Black Holes & God’s Eyes | by Holly Hudley

With the first ever photo of a black hole, I can’t help but think of this as a new kind of revelation, a literal halo of light in our path of emerging cosmic consciousness.

Let me pause. I’m aware that any time I use a phrase like “cosmic consciousness” there might be a kind of new agey feel to it. We might want to dismiss it too quickly, dress it with crystals and tie dye. Thus is the limitation of language and cultural applications of it. I also wonder if it makes us uneasy because it is true, it is happening, and we are in the very midst of new reaches in quantum theory and space-time relativity. We are wrestling, in a sense, with the hugeness of a discovery and the smallness of our beings. I bet Jesus made people uneasy too. And Einstein chewed on expansion for a decade. But casting new age concerns aside, I invite you to step into the etymology:

cos·mos (n): from the Greek kosmos  (1) the universe seen as a well ordered whole

con·scious (n): from the Latin conscius (1) knowing with others or in oneself

We are in the process of knowing the universe together as a well ordered whole. What an invitation. This is a universe that contains US, every single one of us. As we deepen our understanding of it, we deepen our understanding of ourselves. The image produced was a collective endeavor with over 200 scientists working on it world wide. This community of brilliant folks has elevated us into a new way of seeing. Before them, black holes were conceived of in the early 1900’s, so this image is a continuation of a thought exercise that began a century ago. I want to celebrate for a moment that so many women were part of this team. In a field dominated by the lone male genius archetype, the notable contribution of women is not insignificant!

Scientists are very careful about what they put out there for public consumption. Although their inquiry starts with a question, a sense of wonder, they chase the wonder until it solidifies into something beyond speculation. If you believe what you see, the historical picture we’ve been privy to, leaves no room for doubt in the existence of black holes. Because of the internet, more than half of the global population has access to the image captured by powerful telescopes. And because word of mouth still travels to the far reaches of the earth, even more of us will know by year end. Someone please be sure to tell the shaman in the outer reaches of Mongolia, though I wouldn’t be surprised if he nods sagely and says, “I already know.”

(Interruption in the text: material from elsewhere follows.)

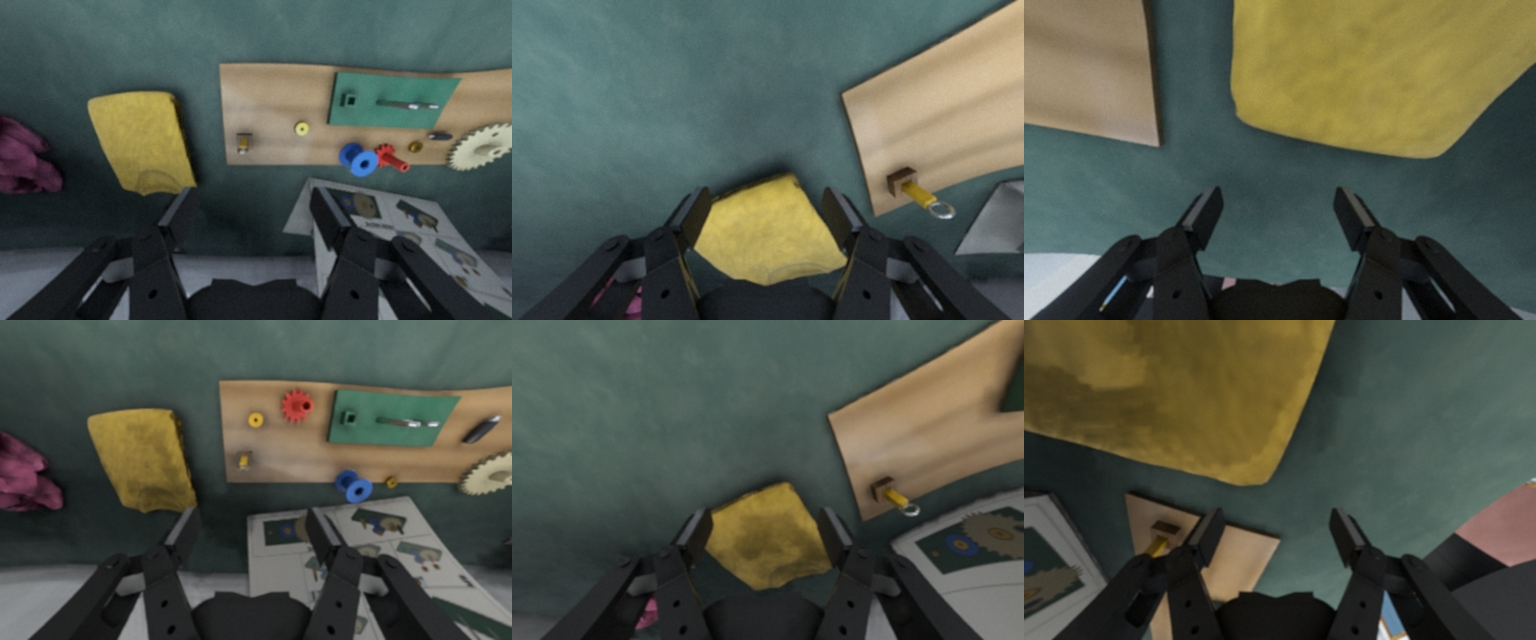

Based on the movement of matter near perceived black holes, scientists postulate that while they consume stars that drift too near, they also eject material that creates new stars, possibly flinging them out of their home galaxy. It’s like some giant watermelon seed spitting contest conspiring to create new galaxies and star clusters. Let’s look at the black hole in metaphor. One person said to me, “It looks like the eye of God staring back at us.” In some sense it is. Remember, “The eye with which I see God, is the same eye with which God sees me.” I thought it looked like an evil eye, the very same amulet of which wards off its shadowy powers. The antidote is in the poison, the healing contained in the depths. It is of course silly to apply emotions or evil intent to a cosmic phenomenon, but in this way the metaphor of language adds beauty. It is also a lightless maw surrounded by a luminous ring of light. We don’t know what happens when we get too close to the event horizon of that blackness. I’m not suggesting we volunteer ourselves to see if it’s true if matter gets stretched and spewed into oblivion, but I am suggesting that the black hole represents the unknown, the shadowy edges of our unconscious. But here’s the good news. There is a fiery light around it. Light cannot exist in the depths of the hole, but it has the capacity to create new stars, new light, new insights and understandings. This very same process happens within. Our shadow is part of who we are, and if we accept the invitation to look inside, to investigate how it operates in our lives, it might well teach us how to transform and illuminate the fiery edges. We might get stretched in new and painful ways, yes, but we might also discover that from the centers of our beings we have the capacity to generate clusters of the brightest light. After all, the same eye with which I see the see the dark, is the same eye with which I perceive the light.